The deal is far from perfect, with the devil in the details. The rate of decarbonisation is not fast enough to be in line with IPCC or SBTi projected trajectories to keep global warming around 1.5℃. It is also not yet legally binding, with one OECD country complaining privately that it is riddled with loopholes and potential get-outs that will devalue its worth.

Before agreement was reached after two weeks of talks, and endless earlier negotiations, few believed a credible agreement would be reached, let alone a unanimous one. Great credit must go to the chairman of the MEPC, Liberia’s Harry Conway for steering progress.

A decisive force

But most agree that the key to the deal, which will shape the future of the industry, was IMO secretary general Kitack Lim. It is hard to imagine now that when first elected eight years ago, decarbonisation was not something firmly at the top of the shipping agenda.

The 2015 Paris Agreement delegated responsibility to the IMO, but few expected ambitious action. And for the first few years that was the case. More recently, as political pressure and industry action have accelerated, the IMO and its member nations needed to catch up.

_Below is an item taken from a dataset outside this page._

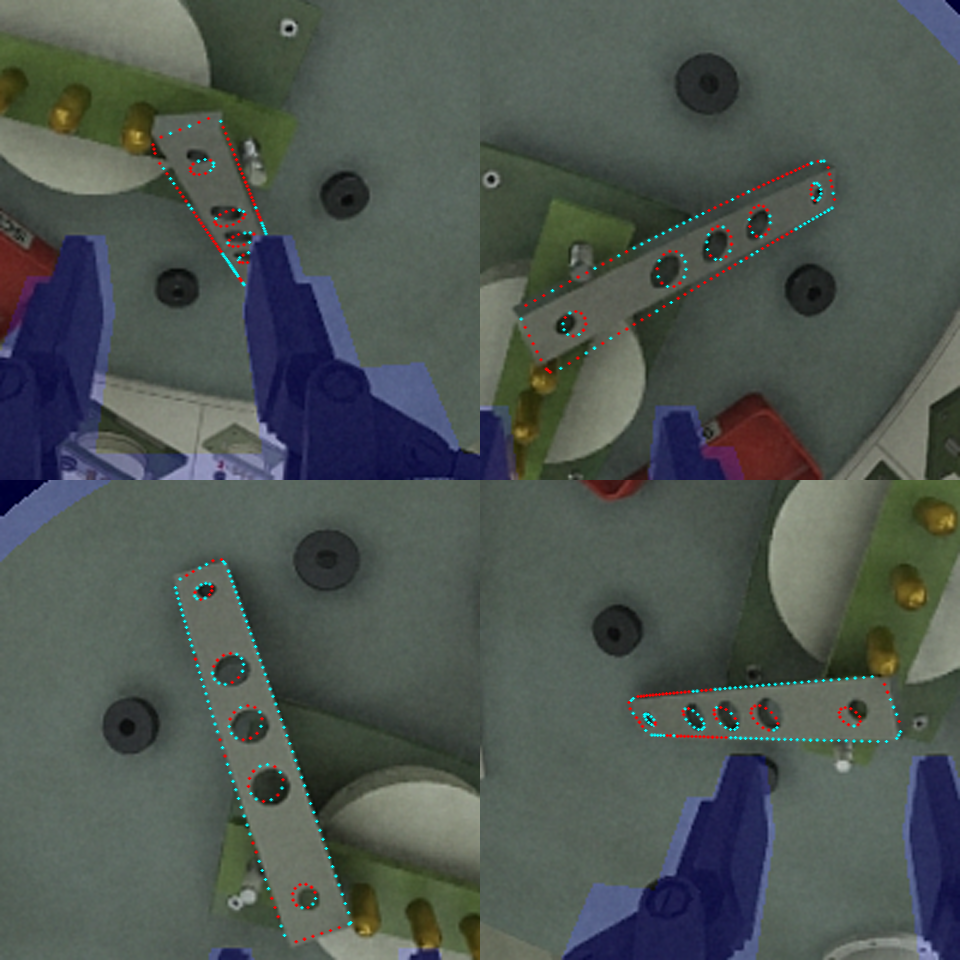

Lim’s strength of character, his diplomatic skills, and his power of friendship have been key to building alliances. The difficulties in achieving such were played out in public view at COP28 in Dubai recently.

Arsenio Dominguez, who succeeds the Korean at IMO at the start of 2024, said Lim had always focused on supporting the seafarer.

“You can tell by the results. He came in when we were already working on what became the initial strategy on GHG [greenhouse gases]. You had the implementation of IMO 2020, which was of course the global sulphur cap and the entry into force of the ballast water management convention.

“We can't forget the impact that the COVID pandemic had on the organization, the completely unexpected. The organisation had to continue to adapt to new methods of working to continue to progress its agenda when the world had shut down.

“And he always focused on moving that agenda forward… it’s a fundamental piece of why we are at a so successful stage.”

Key to Lim’s success has been in bringing together the developed and developing world as a Korean diplomat. The fact that the new IMO climate deal envisions a “just and equitable transition” is a testament to that.

That is a fitting tribute as Lim now heads into retirement. And that is why he is TradeWinds Person of the Year.